Panamanians voted on Sunday against the efforts of their president, Ricardo Martinelli, to stay in power even though he was constitutionally barred from seeking reelection. It’s not an overstatement to say that in doing so, Panama overcame the greatest challenge in it’s 25 year-old democracy.


For several years Martinelli looked for a way to get rid of the constitutional ban on reelection. He couldn’t do it through a constitutional amendment since the vote of two separate legislatures is required to change the Constitution. And given that polls consistently showed that public opinion was firmly against the idea of introducing consecutive presidential reelection, a referendum was also out of the question. Thus, Martinelli tried to pack the Supreme Court with three new justices. The idea was that a friendly Supreme Court would rule that the ban on reelection was unconstitutional (as occurred in the case of Daniel Ortega in Nicaragua). However, Panamanians took to the streets and Martinelli backtracked. Then he opted for a less overt strategy: supporting a successor and appointing his wife as his vice-presidential candidate. As Mary O’Grady of the Wall Street Journal pointed out, Martinelli moved his queen to stay in power.

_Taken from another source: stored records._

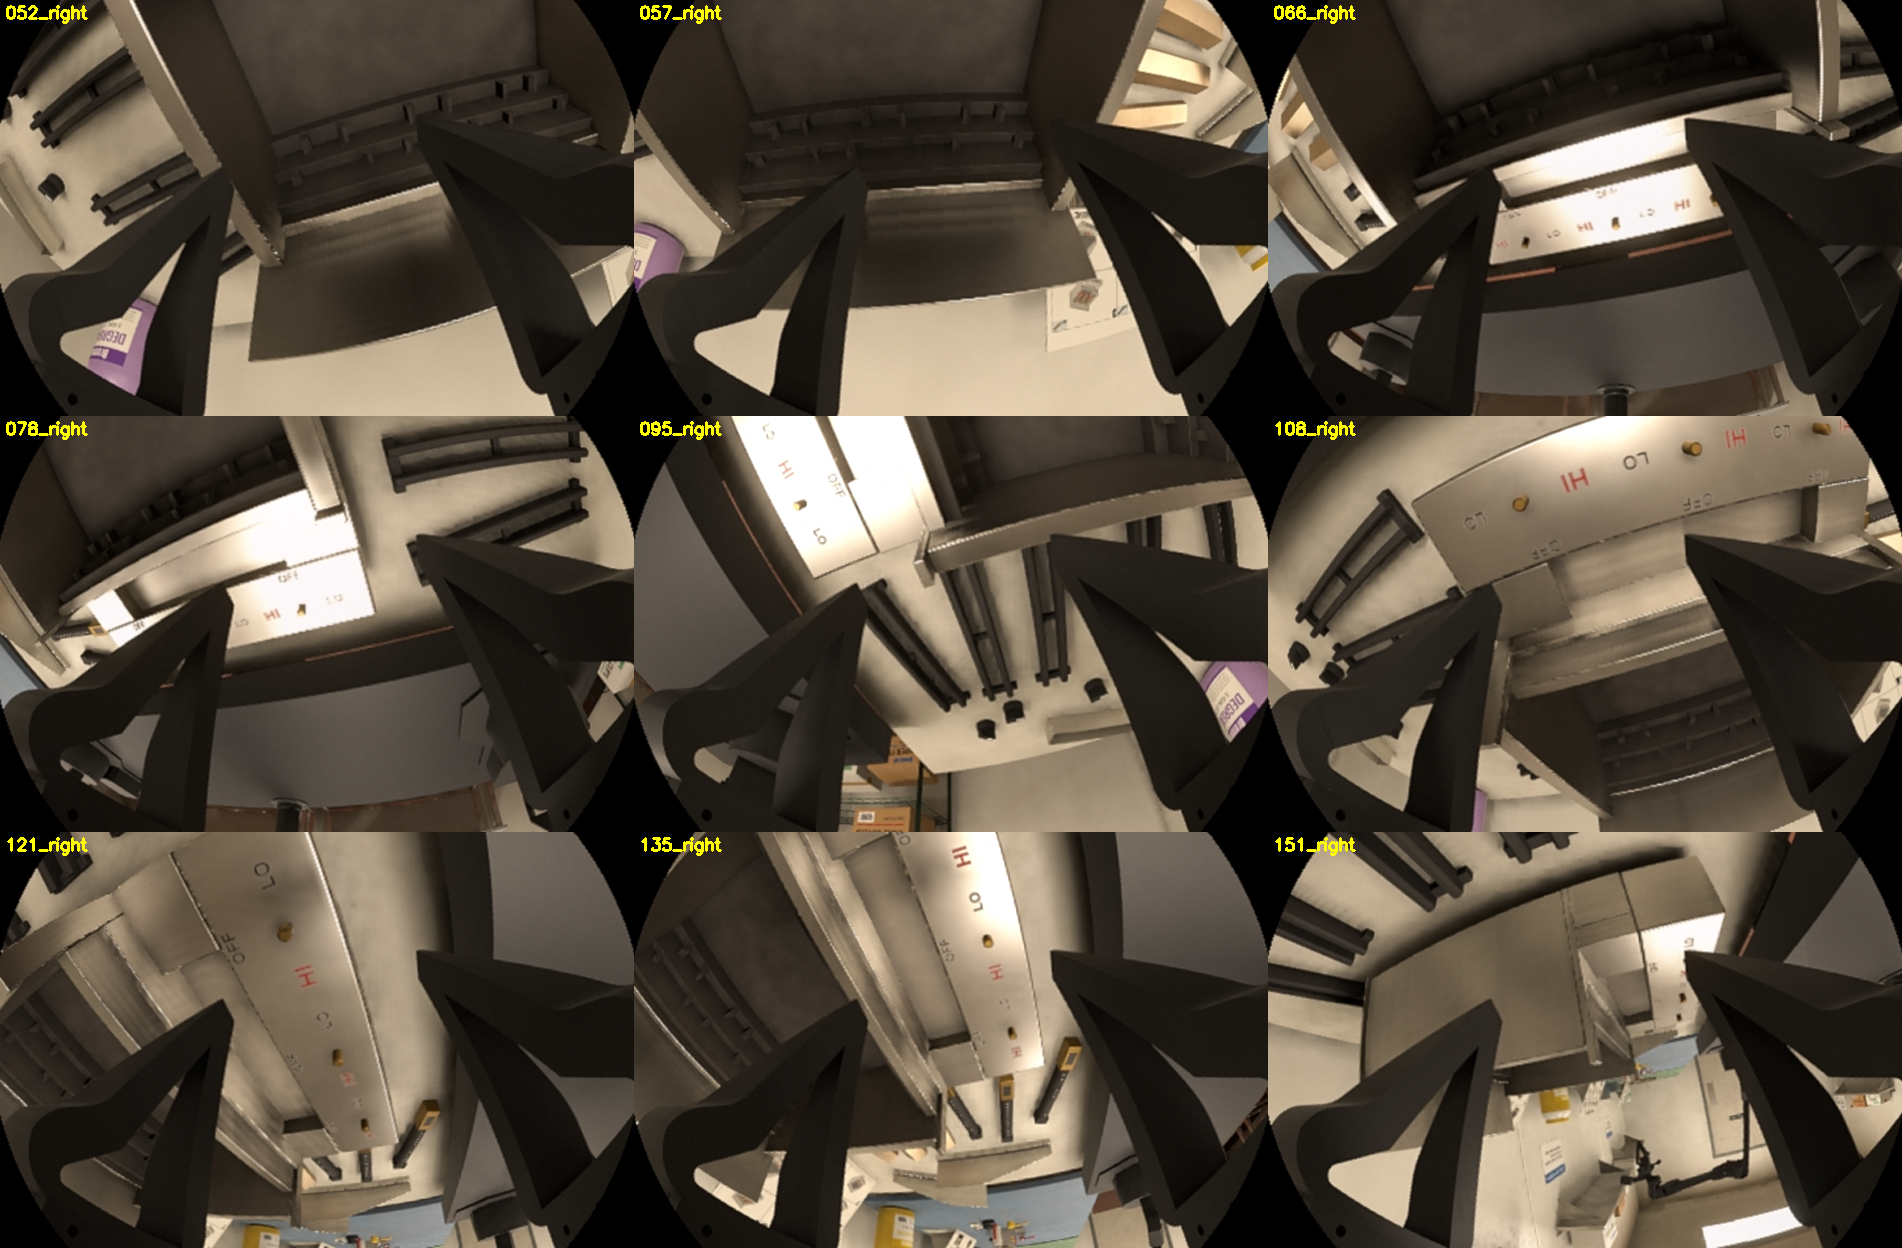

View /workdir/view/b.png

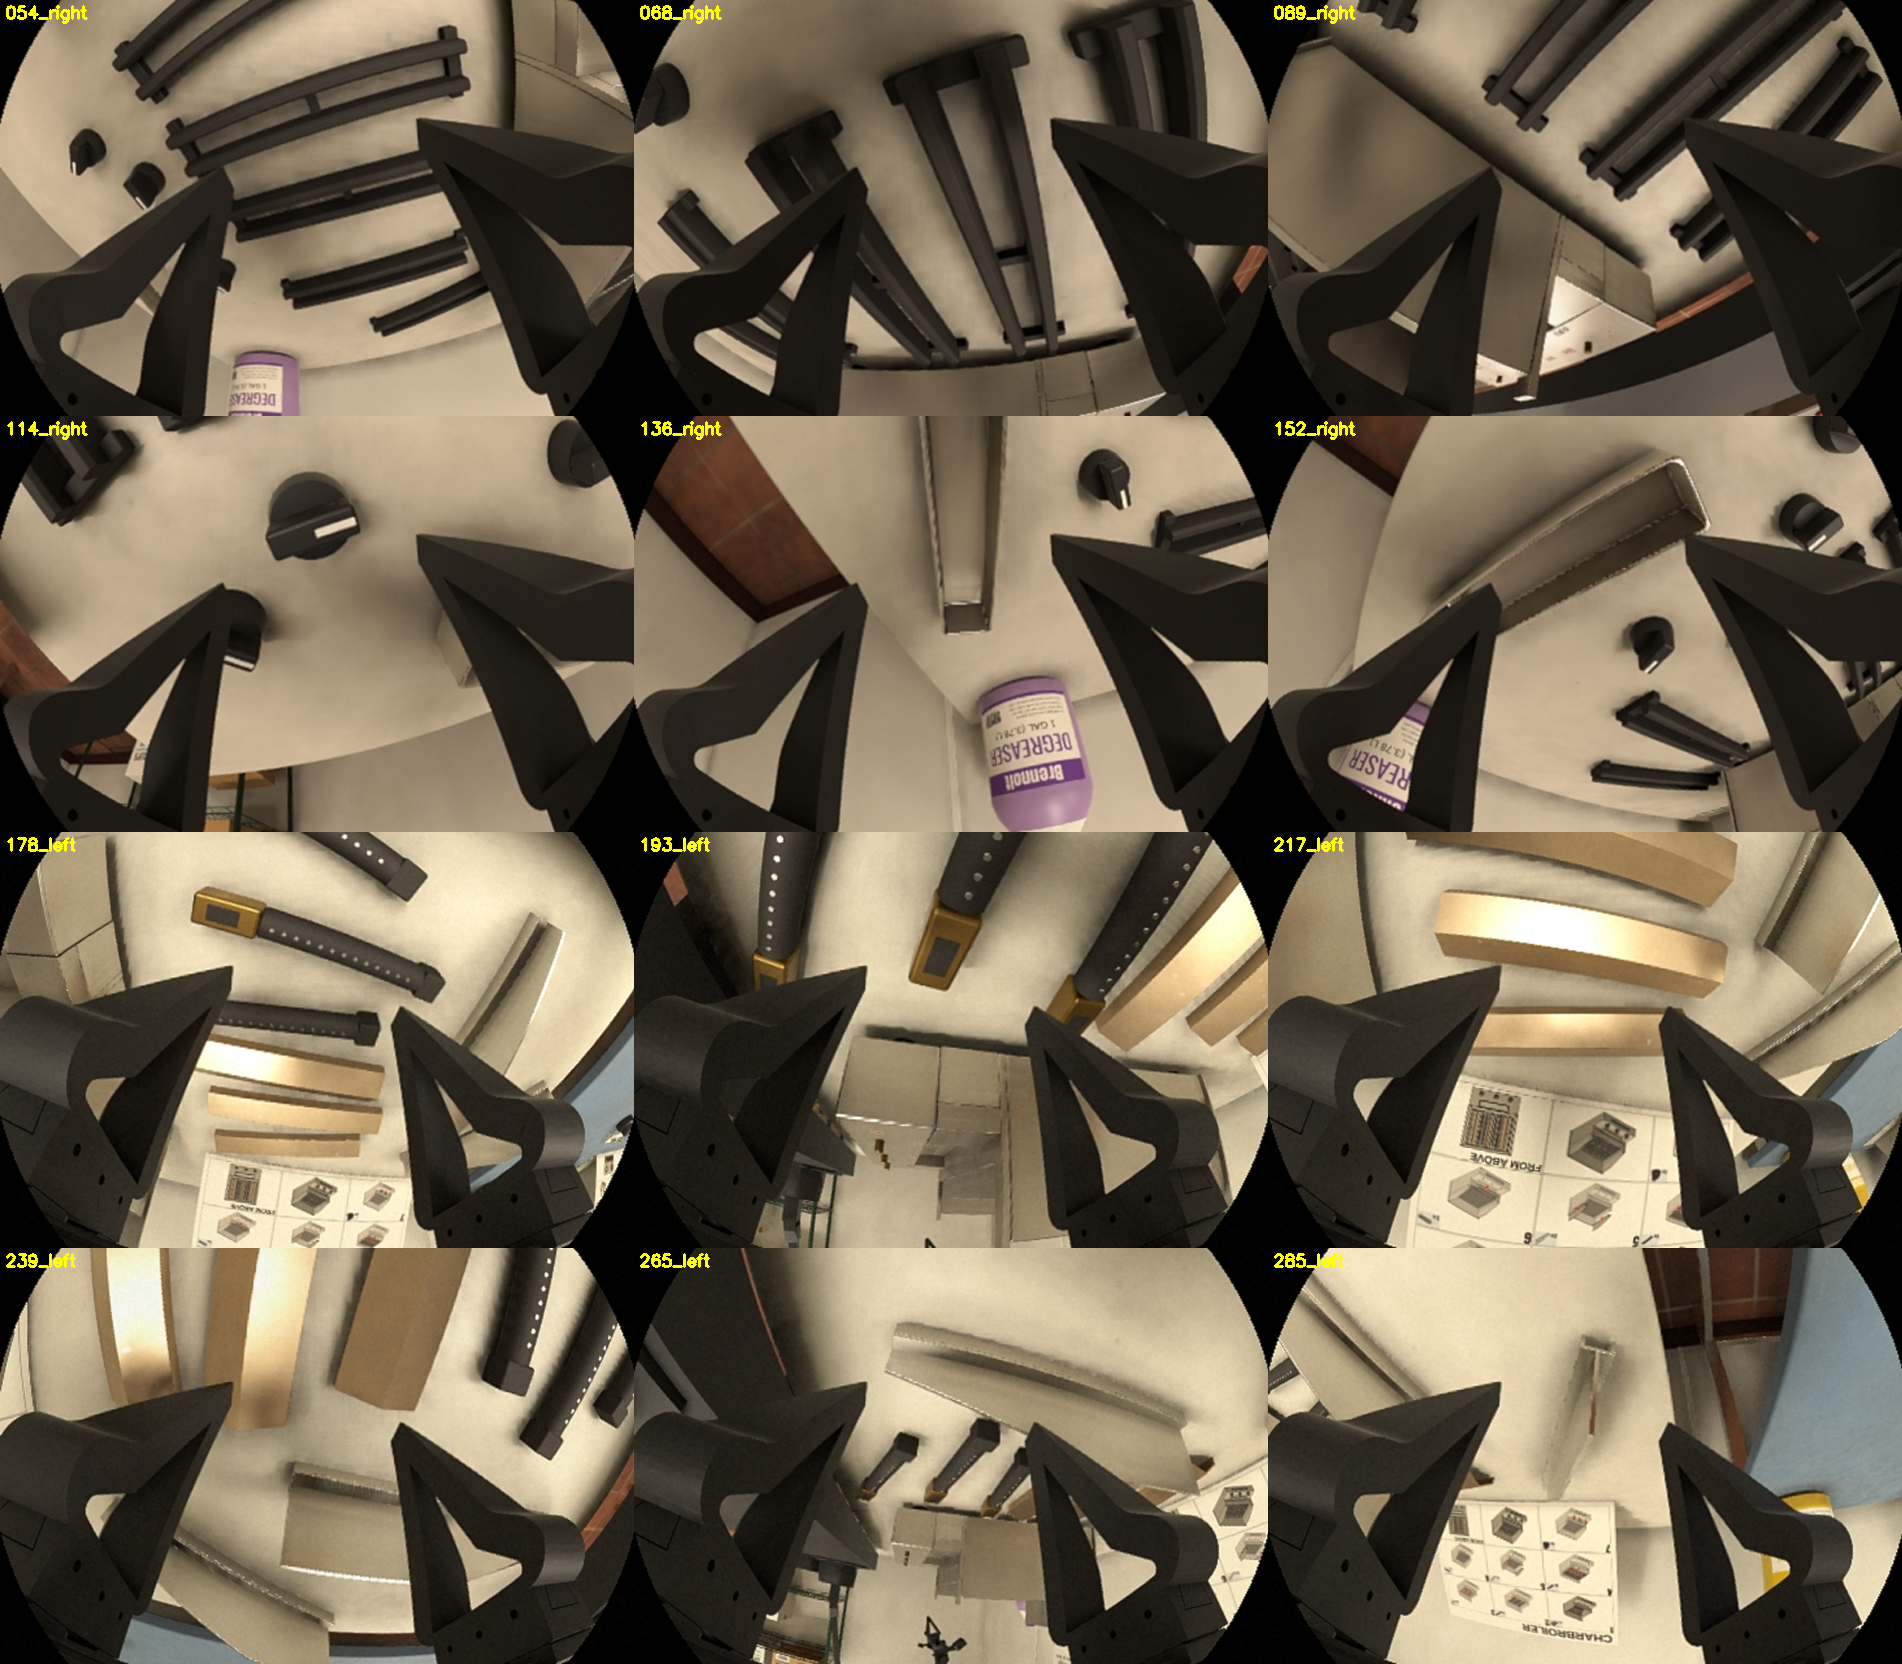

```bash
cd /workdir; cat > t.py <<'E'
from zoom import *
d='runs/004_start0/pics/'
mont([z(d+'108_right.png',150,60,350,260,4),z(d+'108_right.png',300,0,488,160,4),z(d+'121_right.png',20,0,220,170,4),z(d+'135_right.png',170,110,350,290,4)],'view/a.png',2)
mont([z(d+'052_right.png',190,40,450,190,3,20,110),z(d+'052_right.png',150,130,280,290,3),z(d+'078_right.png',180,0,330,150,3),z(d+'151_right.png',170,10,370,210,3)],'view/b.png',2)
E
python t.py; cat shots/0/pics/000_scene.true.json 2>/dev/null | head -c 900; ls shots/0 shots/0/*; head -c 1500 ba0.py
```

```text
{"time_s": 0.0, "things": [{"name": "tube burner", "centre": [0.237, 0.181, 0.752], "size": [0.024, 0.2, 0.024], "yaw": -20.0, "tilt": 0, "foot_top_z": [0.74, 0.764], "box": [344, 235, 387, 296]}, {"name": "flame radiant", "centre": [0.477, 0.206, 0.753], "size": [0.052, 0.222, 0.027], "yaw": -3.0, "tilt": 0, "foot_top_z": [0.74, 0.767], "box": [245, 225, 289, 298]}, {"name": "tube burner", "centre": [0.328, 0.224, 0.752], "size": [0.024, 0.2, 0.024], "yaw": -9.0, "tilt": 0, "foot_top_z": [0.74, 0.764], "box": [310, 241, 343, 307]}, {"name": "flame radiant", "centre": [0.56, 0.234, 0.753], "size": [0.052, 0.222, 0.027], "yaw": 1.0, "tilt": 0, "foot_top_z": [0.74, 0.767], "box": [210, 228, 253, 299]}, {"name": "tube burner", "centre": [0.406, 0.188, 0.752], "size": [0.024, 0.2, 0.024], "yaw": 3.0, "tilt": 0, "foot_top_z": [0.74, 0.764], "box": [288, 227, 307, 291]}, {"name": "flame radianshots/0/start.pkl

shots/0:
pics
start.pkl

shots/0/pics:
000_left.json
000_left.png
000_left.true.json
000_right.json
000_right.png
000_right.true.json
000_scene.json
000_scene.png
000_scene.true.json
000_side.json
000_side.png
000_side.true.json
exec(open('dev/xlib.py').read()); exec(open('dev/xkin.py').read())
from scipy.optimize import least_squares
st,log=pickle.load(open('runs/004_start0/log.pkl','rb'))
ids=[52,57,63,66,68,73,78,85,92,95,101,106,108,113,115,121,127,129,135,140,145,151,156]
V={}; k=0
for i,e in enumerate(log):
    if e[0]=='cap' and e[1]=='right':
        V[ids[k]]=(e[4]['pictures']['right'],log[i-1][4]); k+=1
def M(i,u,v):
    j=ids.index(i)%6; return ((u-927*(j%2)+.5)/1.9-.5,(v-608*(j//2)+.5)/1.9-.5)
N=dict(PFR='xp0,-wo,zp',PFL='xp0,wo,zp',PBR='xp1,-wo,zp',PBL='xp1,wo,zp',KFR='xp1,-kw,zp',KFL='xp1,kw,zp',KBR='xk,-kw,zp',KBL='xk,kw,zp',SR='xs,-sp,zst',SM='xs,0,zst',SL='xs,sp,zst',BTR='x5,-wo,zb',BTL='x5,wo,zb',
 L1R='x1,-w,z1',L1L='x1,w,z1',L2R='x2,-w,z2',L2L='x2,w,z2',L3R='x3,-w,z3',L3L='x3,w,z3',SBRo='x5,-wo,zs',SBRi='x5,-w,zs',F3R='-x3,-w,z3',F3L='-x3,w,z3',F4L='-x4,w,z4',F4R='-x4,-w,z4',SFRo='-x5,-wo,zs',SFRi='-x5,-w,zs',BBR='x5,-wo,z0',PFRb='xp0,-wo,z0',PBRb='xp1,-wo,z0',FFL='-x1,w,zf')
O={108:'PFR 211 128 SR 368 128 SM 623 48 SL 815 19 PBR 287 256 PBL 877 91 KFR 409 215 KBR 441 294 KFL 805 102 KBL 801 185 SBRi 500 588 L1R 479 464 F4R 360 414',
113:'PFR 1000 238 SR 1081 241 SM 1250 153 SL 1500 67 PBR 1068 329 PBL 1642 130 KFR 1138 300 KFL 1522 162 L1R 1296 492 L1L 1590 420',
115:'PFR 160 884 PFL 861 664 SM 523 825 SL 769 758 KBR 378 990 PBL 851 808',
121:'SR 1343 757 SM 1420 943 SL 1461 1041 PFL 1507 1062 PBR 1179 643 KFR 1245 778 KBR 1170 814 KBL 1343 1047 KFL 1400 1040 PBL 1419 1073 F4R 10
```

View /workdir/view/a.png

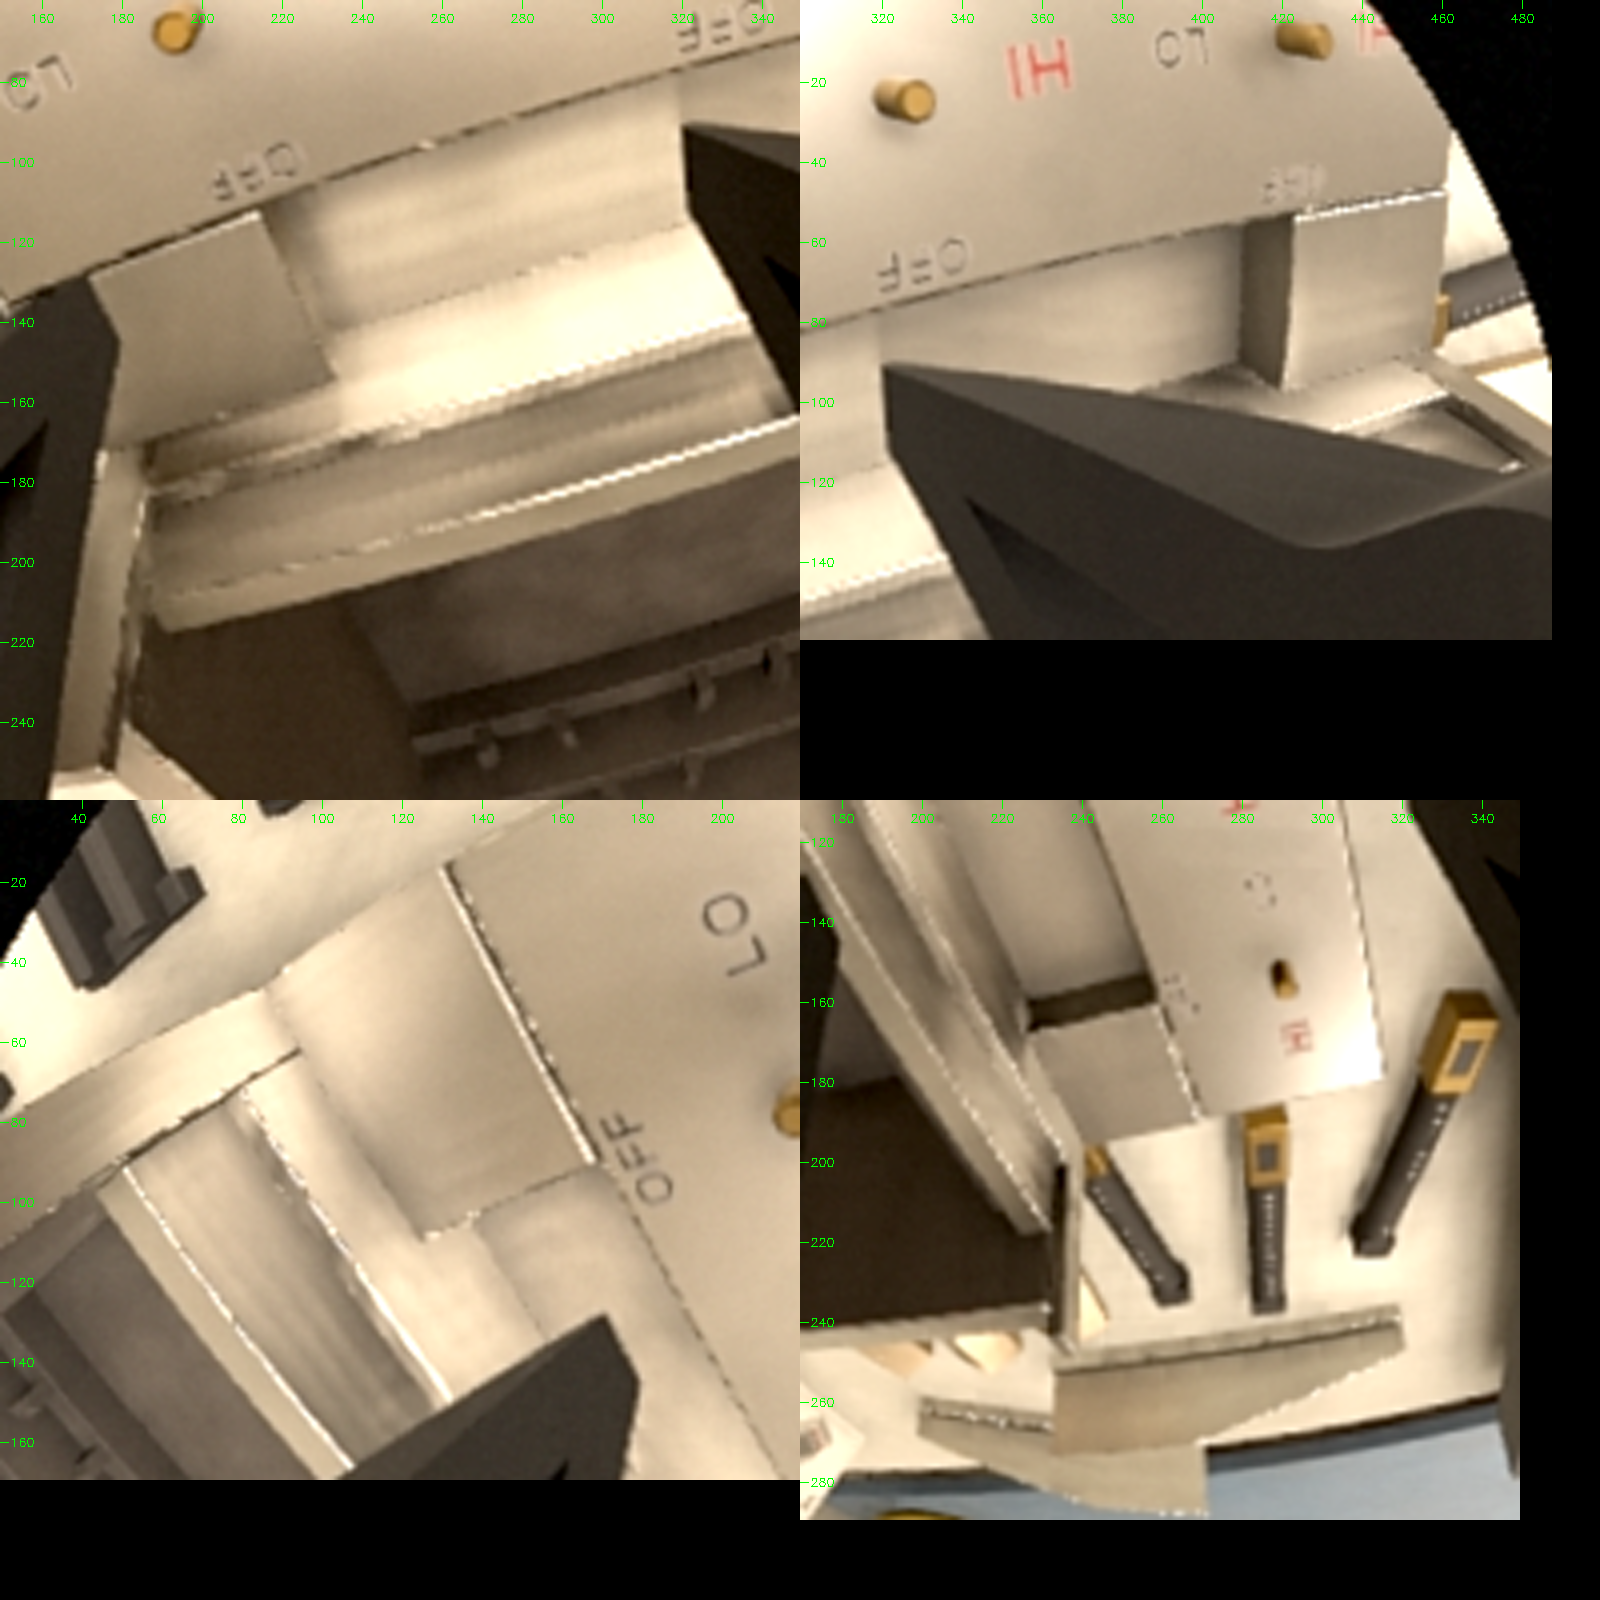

Despite a legal prohibition to do so, Martinelli actively campaigned for his candidate José Domingo Arias and his wife, while viciously attacking their rivals. His government spent millions of dollars in publicity and the president toured the country giving away goodies such as digital TV boxes and inaugurating infrastructure projects (he ordered that the new metro in Panama City not charge a fee until after the election). It is ironic that while Panama has been the most outspoken critic of Venezuela in Latin America, Martinelli’s government engaged in similar electoral tactics as those of Chavismo.


Fortunately, it didn’t work. Juan Carlos Varela, who is Martinelli’s vice-president turned bitter rival, handily defeated Arias by 39.1% versus 31.7%. Panama City’s former mayor, Juan Carlos Navarro, came in third with 27.9%. Even though Martinelli accepted his candidate’s defeat, he didn’t call Varela on Sunday to congratulate him, claiming he had lost his phone number. That doesn’t bode well for a smooth transition. Martinelli is well-known for holding bitter grudges. After splitting with Varela, the National Assembly he controls voted to increase taxes on liquor sales to fund a subsidy for elderly people. As it happens, Varela’s family owns a rum-distillery.

One of the areas where Varela could find a nasty surprise is in public finances. Total government debt (in absolute terms) has increased by 70% during Martinelli’s watch and it wouldn’t be too surprising if the incoming administration finds that the fiscal figures have been doctored to make them look less grave. The Martinelli administration has already engaged in accounting tricks such as postponing payments, relying on turnkey projects to build infrastructure, and taking public enterprises off the books to feign a lower fiscal deficit.


The high levels of government spending have been masked by the fact that the economy grew at an annual average rate of 8% for the last 5 years. While the economy was growing at such a high pace, the fiscal deficit and the public debt (as a percentage of GDP) seemed under control. However, now that the economy is decelerating, the fiscal iceberg is becoming more apparent: the central government deficit was 4.4% of GDP last year. And, after years of declining thanks to high growth rates, total public debt as a percentage of GDP (39% by the end of 2013) is expected to start rising again in 2014. 


Varela will also have to deal with the cronies that Martinelli placed in several key posts such as the Comptroller General, the Attorney General and the head of a recently created tax authority with vast powers. Varela will also face a National Assembly with a majority that belongs to Martinelli’s party.


If Panamanians want to avoid having a president with authoritarian leanings, they should look at amending the Constitution (but not holding a Constituent Assembly as some propose) so the executive doesn’t enjoy so much power in appointing key officials in the government. For example, the next president will be able to appoint four Supreme Court Justices (out of nine), one Electoral Court Justice, and six board members to the Canal Authority (out of eleven), among others. It’s too much power to place in a single person. The constitutional reform should also grant greater independence to the Judiciary.


Panamanians dodged a bullet on Sunday. But their ability to do so in the future depends on restructuring their institutions in order to have a weaker president and a stronger republic.